7. Keep your skin firm and healthy

Notice some wrinkles on your face now that you’re in your 30s? That is partly due to a natural drop in levels of elastin and collagen. Those are proteins that keep your skin smooth.

Using moisturizer on your skin can help with wrinkles.8 Your skin doctor can also suggest something stronger. For example, medicines like prescription retinoid cream or chemical peels.

Sun exposure also causes wrinkles. Wear a broad-spectrum sunscreen with SPF 30 or higher every day. If you haven’t yet made that a habit, now is the time to start. Not worried about wrinkles? Sunscreen can help with more serious problems. It can keep you from getting skin cancer, including melanoma (the most deadly form).9

Schedule a skin check if you haven’t had one yet. That way your doctor can check and possibly remove any suspicious spots.

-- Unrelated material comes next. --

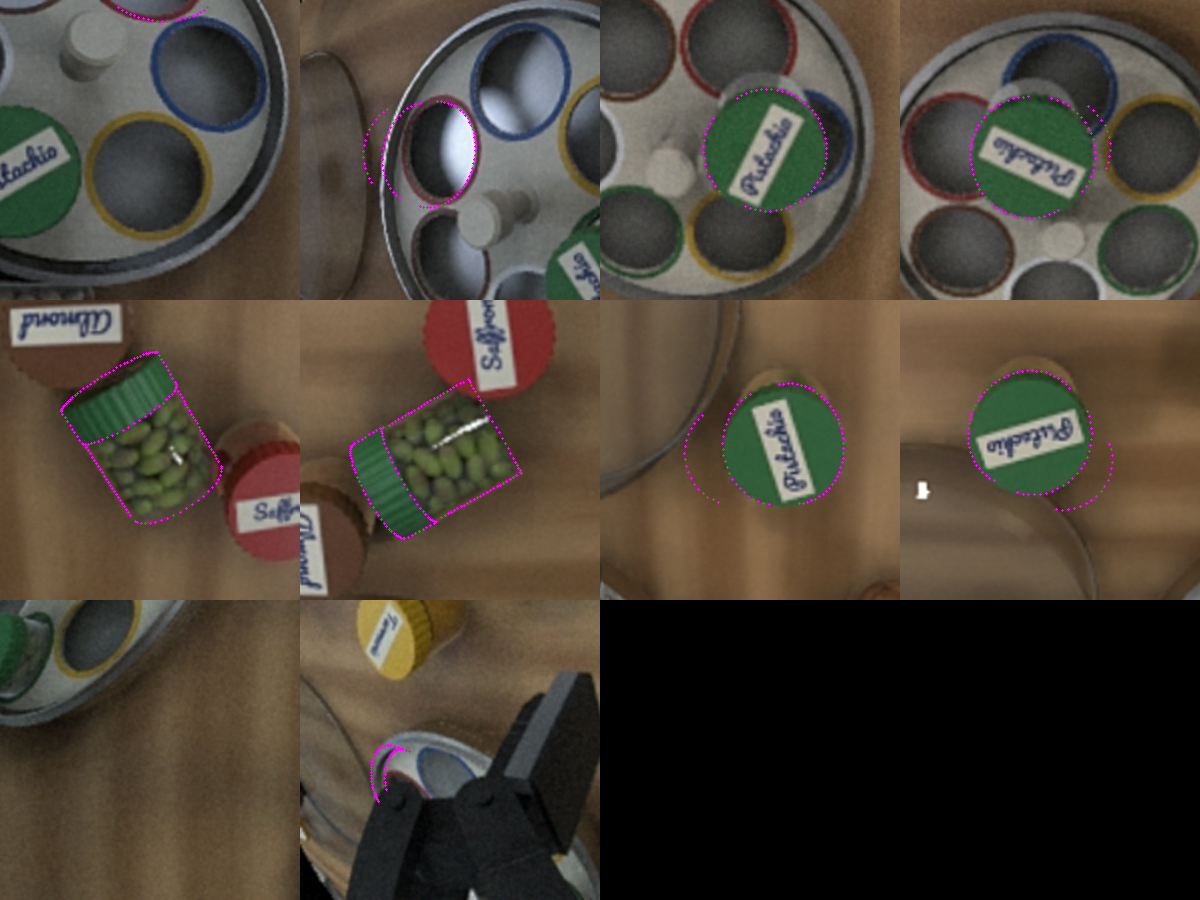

Yes, you do have a few more to-dos on your list now that you’re in your 30s. But focusing on your health will always be worth the extra effort.


  1. Centers for Disease Control and Prevention. Healthy ways to cope with stress. Last reviewed April 2020. Accessed July 14, 2022.
  2. Centers for Disease Control and Prevention. Common reproductive health concerns for women. Last reviewed April 18, 2018. Accessed July 26, 2022.
  3. United States Census Bureau. Fertility rates: Declined for younger women, increased for older women. Last revised: April 12, 2022. Accessed August 8, 2022.
  4. The American College of Obstetricians and Gynecologists. Female age-related fertility decline. Last reviewed March 2014. Accessed July 18, 2022.
  5. National Institute of Child Health and Human Development. How common is male infertility, and what are its causes? Last reviewed November 18, 2021. Accessed August 8,2022.
  6. National Institute on Aging. Osteoporosis. Last reviewed June 26, 2017. Accessed July 18, 2022.
  7. Centers for Disease Control and Prevention. How much physical activity do adults need? Last reviewed June 2, 2022. Accessed July 18, 2022.
  8. American Academy of Dermatology. Wrinkle remedies. Accessed July 18, 2022.
  9. American Cancer Society. How do I protect myself from ultraviolet (UV) rays? Last reviewed July 23, 2019. Accessed July 18, 2022.